Japanese memory chip companies are delaying plans to expand their fabrication plants, responding to the continuing decline of memory prices.

2 min read
Japanese memory companies are delaying plans to expand their fabrication plants, responding to the continuing decline of memory prices.

Hitachi (HIT) and Toshiba will postpone opening new "fabs" for 64-megabit chips because falling memory revenues don't justify the investment costs, according to a report in Japan's Nihon Keizai Shimbun.

Fujitsu and Mitsubishi, meanwhile, may also cut capital spending by 10 to 20 percent in the coming year.

The change in plans comes as a result of the continuing slide in memory pricing. An excess of manufacturing capacity developed in 1995. In turn, this has resulted in a glut of memory, rock-bottom pricing, and lower revenues for manufacturers.

Lower prices, however disastrous for the manufacturers, have been a boon for consumers, who have experienced lower desktop prices as a result of the glut.

64-megabit DRAM chips began the year at $75 before dropping to $57 by the end of the second quarter and $49 at the end of the third quarter. More recently, the chips cost just about $30, according to Dataquest analyst Mark Giudici.

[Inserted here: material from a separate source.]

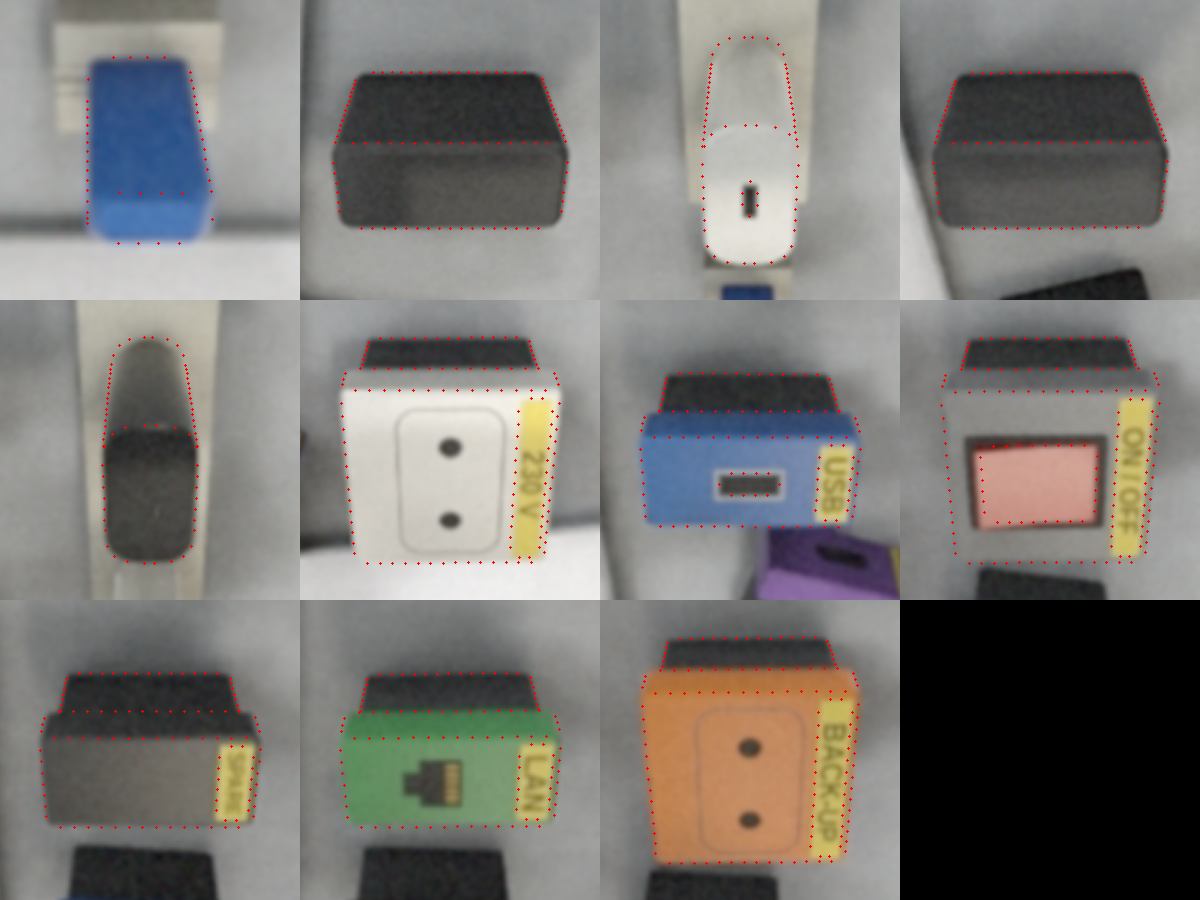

"We expect them to continue to come down over time," Giudici said, predicting 64-megabit DRAMs would be priced around $21 by the end of 1998.

"That's the normal earnings curve of the introductory phase, where you see a pretty steep shift."

64-megabit DRAMs are mostly used in servers and workstations today, but will start popping up in desktop computers next year.

Currently, 16-megabit memory chips are prevalent in the PC industry. 64-megabit chips can pack four times as much data onto a single chip, giving a standard-size memory module four times the capacity. In 1998, new modules containing 64-megabit memory chips will allow PCs that currently come with 16 megabytes (MB) of memory to include 64MB.

Prices in 16-megabit chips have been in a similar slump. 16-megabit chips have dropped from the $12 range in early 1996 to above $7 at the start of 1997. Current prices are as low as $4 a unit in the spot, or surplus, market.

To add to manufacturers' woes, a South Korean government study recently concluded that aggressive sales of 16-megabit chips--currently underway as manufacturers move to liquidate supply--could detract from sales of 64-megabit memory chips, and thus lead to a glut in the higher-capacity chip next year.